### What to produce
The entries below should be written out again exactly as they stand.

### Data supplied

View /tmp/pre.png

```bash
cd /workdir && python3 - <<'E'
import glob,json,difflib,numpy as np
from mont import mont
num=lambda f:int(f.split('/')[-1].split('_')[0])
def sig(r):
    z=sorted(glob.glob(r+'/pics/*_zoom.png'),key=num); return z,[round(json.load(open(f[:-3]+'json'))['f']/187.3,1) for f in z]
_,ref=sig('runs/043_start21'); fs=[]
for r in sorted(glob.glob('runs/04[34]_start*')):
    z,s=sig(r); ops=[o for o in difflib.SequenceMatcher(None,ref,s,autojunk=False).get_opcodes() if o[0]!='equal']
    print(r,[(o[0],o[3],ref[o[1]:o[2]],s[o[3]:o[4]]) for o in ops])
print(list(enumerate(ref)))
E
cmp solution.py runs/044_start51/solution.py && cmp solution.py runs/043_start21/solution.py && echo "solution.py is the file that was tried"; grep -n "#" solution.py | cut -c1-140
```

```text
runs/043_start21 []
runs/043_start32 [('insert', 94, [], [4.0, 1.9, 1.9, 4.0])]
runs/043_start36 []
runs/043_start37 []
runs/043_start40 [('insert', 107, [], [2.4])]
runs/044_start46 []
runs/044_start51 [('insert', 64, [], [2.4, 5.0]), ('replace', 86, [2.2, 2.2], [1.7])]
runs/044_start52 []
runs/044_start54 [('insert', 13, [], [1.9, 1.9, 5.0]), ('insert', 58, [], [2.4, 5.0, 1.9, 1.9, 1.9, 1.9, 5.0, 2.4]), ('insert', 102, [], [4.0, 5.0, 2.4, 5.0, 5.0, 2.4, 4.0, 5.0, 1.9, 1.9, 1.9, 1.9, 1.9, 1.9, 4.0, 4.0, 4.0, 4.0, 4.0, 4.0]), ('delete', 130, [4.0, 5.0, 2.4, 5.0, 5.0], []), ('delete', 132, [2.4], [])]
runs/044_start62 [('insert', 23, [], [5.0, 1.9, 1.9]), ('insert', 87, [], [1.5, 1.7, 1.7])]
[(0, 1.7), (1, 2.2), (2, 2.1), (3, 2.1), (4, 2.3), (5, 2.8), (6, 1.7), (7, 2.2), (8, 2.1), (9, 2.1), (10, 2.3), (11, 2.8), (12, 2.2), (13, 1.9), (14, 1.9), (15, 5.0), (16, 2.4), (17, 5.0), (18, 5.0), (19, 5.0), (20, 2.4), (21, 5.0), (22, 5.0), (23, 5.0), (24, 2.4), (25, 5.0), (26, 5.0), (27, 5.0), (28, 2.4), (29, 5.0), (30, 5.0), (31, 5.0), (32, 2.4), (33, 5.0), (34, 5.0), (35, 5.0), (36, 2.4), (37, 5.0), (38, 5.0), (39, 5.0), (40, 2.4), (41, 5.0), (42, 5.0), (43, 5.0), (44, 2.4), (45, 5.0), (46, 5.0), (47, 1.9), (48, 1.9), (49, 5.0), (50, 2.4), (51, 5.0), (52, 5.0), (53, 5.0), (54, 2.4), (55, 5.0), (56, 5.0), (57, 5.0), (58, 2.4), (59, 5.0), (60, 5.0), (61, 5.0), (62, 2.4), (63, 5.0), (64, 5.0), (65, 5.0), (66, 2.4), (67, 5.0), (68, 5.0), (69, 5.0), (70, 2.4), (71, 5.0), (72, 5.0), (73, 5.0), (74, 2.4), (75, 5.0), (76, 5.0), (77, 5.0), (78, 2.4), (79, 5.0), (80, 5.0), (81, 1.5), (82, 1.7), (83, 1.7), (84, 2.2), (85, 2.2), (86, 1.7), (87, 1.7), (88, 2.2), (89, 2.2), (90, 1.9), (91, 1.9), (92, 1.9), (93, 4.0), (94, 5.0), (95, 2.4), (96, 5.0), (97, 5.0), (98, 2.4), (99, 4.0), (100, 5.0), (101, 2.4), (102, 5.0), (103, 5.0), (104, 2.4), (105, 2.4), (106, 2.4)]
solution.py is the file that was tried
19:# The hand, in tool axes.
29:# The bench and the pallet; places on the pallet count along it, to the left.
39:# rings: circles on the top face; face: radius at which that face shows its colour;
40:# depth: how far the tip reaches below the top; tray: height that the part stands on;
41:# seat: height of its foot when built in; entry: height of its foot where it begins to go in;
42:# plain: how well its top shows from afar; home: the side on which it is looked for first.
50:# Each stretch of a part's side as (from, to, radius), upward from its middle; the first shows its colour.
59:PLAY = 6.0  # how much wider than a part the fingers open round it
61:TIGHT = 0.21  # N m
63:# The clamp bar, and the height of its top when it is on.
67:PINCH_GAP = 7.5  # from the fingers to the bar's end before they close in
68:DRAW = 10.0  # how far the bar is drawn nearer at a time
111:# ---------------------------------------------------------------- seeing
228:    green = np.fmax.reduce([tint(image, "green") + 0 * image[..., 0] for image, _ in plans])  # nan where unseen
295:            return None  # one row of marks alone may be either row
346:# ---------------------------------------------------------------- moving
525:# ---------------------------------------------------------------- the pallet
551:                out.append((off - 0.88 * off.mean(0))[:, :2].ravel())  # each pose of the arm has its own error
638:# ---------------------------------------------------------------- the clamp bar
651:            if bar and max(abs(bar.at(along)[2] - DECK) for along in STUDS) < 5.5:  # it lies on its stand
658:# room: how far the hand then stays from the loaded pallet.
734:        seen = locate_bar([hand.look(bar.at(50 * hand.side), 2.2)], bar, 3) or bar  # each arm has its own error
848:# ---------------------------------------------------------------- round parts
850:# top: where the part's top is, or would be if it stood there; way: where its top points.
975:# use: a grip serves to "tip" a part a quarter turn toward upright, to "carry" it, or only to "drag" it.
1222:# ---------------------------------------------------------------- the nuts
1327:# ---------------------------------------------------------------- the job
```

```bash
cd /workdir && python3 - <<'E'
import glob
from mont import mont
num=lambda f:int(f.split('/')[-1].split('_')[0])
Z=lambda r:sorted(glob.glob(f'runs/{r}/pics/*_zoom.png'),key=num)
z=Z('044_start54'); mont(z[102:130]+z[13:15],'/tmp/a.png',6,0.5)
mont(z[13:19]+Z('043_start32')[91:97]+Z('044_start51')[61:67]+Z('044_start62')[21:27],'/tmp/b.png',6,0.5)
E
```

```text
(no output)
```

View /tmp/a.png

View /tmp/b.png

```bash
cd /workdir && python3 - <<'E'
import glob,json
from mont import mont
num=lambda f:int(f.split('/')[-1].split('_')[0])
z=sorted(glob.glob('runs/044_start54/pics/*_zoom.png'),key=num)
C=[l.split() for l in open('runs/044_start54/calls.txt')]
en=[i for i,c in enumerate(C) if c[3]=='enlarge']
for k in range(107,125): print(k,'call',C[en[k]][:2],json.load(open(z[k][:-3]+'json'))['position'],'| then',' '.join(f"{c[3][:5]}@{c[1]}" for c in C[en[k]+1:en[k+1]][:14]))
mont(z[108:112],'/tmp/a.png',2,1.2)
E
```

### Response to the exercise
View /tmp/pre.png

```bash
cd /workdir && python3 - <<'E'
import glob,json,difflib,numpy as np
from mont import mont
num=lambda f:int(f.split('/')[-1].split('_')[0])
def sig(r):
    z=sorted(glob.glob(r+'/pics/*_zoom.png'),key=num); return z,[round(json.load(open(f[:-3]+'json'))['f']/187.3,1) for f in z]
_,ref=sig('runs/043_start21'); fs=[]
for r in sorted(glob.glob('runs/04[34]_start*')):
    z,s=sig(r); ops=[o for o in difflib.SequenceMatcher(None,ref,s,autojunk=False).get_opcodes() if o[0]!='equal']
    print(r,[(o[0],o[3],ref[o[1]:o[2]],s[o[3]:o[4]]) for o in ops])
print(list(enumerate(ref)))
E
cmp solution.py runs/044_start51/solution.py && cmp solution.py runs/043_start21/solution.py && echo "solution.py is the file that was tried"; grep -n "#" solution.py | cut -c1-140
```

```text
runs/043_start21 []
runs/043_start32 [('insert', 94, [], [4.0, 1.9, 1.9, 4.0])]
runs/043_start36 []
runs/043_start37 []
runs/043_start40 [('insert', 107, [], [2.4])]
runs/044_start46 []
runs/044_start51 [('insert', 64, [], [2.4, 5.0]), ('replace', 86, [2.2, 2.2], [1.7])]
runs/044_start52 []
runs/044_start54 [('insert', 13, [], [1.9, 1.9, 5.0]), ('insert', 58, [], [2.4, 5.0, 1.9, 1.9, 1.9, 1.9, 5.0, 2.4]), ('insert', 102, [], [4.0, 5.0, 2.4, 5.0, 5.0, 2.4, 4.0, 5.0, 1.9, 1.9, 1.9, 1.9, 1.9, 1.9, 4.0, 4.0, 4.0, 4.0, 4.0, 4.0]), ('delete', 130, [4.0, 5.0, 2.4, 5.0, 5.0], []), ('delete', 132, [2.4], [])]
runs/044_start62 [('insert', 23, [], [5.0, 1.9, 1.9]), ('insert', 87, [], [1.5, 1.7, 1.7])]
[(0, 1.7), (1, 2.2), (2, 2.1), (3, 2.1), (4, 2.3), (5, 2.8), (6, 1.7), (7, 2.2), (8, 2.1), (9, 2.1), (10, 2.3), (11, 2.8), (12, 2.2), (13, 1.9), (14, 1.9), (15, 5.0), (16, 2.4), (17, 5.0), (18, 5.0), (19, 5.0), (20, 2.4), (21, 5.0), (22, 5.0), (23, 5.0), (24, 2.4), (25, 5.0), (26, 5.0), (27, 5.0), (28, 2.4), (29, 5.0), (30, 5.0), (31, 5.0), (32, 2.4), (33, 5.0), (34, 5.0), (35, 5.0), (36, 2.4), (37, 5.0), (38, 5.0), (39, 5.0), (40, 2.4), (41, 5.0), (42, 5.0), (43, 5.0), (44, 2.4), (45, 5.0), (46, 5.0), (47, 1.9), (48, 1.9), (49, 5.0), (50, 2.4), (51, 5.0), (52, 5.0), (53, 5.0), (54, 2.4), (55, 5.0), (56, 5.0), (57, 5.0), (58, 2.4), (59, 5.0), (60, 5.0), (61, 5.0), (62, 2.4), (63, 5.0), (64, 5.0), (65, 5.0), (66, 2.4), (67, 5.0), (68, 5.0), (69, 5.0), (70, 2.4), (71, 5.0), (72, 5.0), (73, 5.0), (74, 2.4), (75, 5.0), (76, 5.0), (77, 5.0), (78, 2.4), (79, 5.0), (80, 5.0), (81, 1.5), (82, 1.7), (83, 1.7), (84, 2.2), (85, 2.2), (86, 1.7), (87, 1.7), (88, 2.2), (89, 2.2), (90, 1.9), (91, 1.9), (92, 1.9), (93, 4.0), (94, 5.0), (95, 2.4), (96, 5.0), (97, 5.0), (98, 2.4), (99, 4.0), (100, 5.0), (101, 2.4), (102, 5.0), (103, 5.0), (104, 2.4), (105, 2.4), (106, 2.4)]
solution.py is the file that was tried
19:# The hand, in tool axes.
29:# The bench and the pallet; places on the pallet count along it, to the left.
39:# rings: circles on the top face; face: radius at which that face shows its colour;
40:# depth: how far the tip reaches below the top; tray: height that the part stands on;
41:# seat: height of its foot when built in; entry: height of its foot where it begins to go in;
42:# plain: how well its top shows from afar; home: the side on which it is looked for first.
50:# Each stretch of a part's side as (from, to, radius), upward from its middle; the first shows its colour.
59:PLAY = 6.0  # how much wider than a part the fingers open round it
61:TIGHT = 0.21  # N m
63:# The clamp bar, and the height of its top when it is on.
67:PINCH_GAP = 7.5  # from the fingers to the bar's end before they close in
68:DRAW = 10.0  # how far the bar is drawn nearer at a time
111:# ---------------------------------------------------------------- seeing
228:    green = np.fmax.reduce([tint(image, "green") + 0 * image[..., 0] for image, _ in plans])  # nan where unseen
295:            return None  # one row of marks alone may be either row
346:# ---------------------------------------------------------------- moving
525:# ---------------------------------------------------------------- the pallet
551:                out.append((off - 0.88 * off.mean(0))[:, :2].ravel())  # each pose of the arm has its own error
638:# ---------------------------------------------------------------- the clamp bar
651:            if bar and max(abs(bar.at(along)[2] - DECK) for along in STUDS) < 5.5:  # it lies on its stand
658:# room: how far the hand then stays from the loaded pallet.
734:        seen = locate_bar([hand.look(bar.at(50 * hand.side), 2.2)], bar, 3) or bar  # each arm has its own error
848:# ---------------------------------------------------------------- round parts
850:# top: where the part's top is, or would be if it stood there; way: where its top points.
975:# use: a grip serves to "tip" a part a quarter turn toward upright, to "carry" it, or only to "drag" it.
1222:# ---------------------------------------------------------------- the nuts
1327:# ---------------------------------------------------------------- the job
```

```bash
cd /workdir && python3 - <<'E'
import glob
from mont import mont
num=lambda f:int(f.split('/')[-1].split('_')[0])
Z=lambda r:sorted(glob.glob(f'runs/{r}/pics/*_zoom.png'),key=num)
z=Z('044_start54'); mont(z[102:130]+z[13:15],'/tmp/a.png',6,0.5)
mont(z[13:19]+Z('043_start32')[91:97]+Z('044_start51')[61:67]+Z('044_start62')[21:27],'/tmp/b.png',6,0.5)
E
```

```text
(no output)
```

View /tmp/a.png

View /tmp/b.png

```bash
cd /workdir && python3 - <<'E'
import glob,json
from mont import mont
num=lambda f:int(f.split('/')[-1].split('_')[0])
z=sorted(glob.glob('runs/044_start54/pics/*_zoom.png'),key=num)
C=[l.split() for l in open('runs/044_start54/calls.txt')]
en=[i for i,c in enumerate(C) if c[3]=='enlarge']
for k in range(107,125): print(k,'call',C[en[k]][:2],json.load(open(z[k][:-3]+'json'))['position'],'| then',' '.join(f"{c[3][:5]}@{c[1]}" for c in C[en[k]+1:en[k+1]][:14]))
mont(z[108:112],'/tmp/a.png',2,1.2)
E
```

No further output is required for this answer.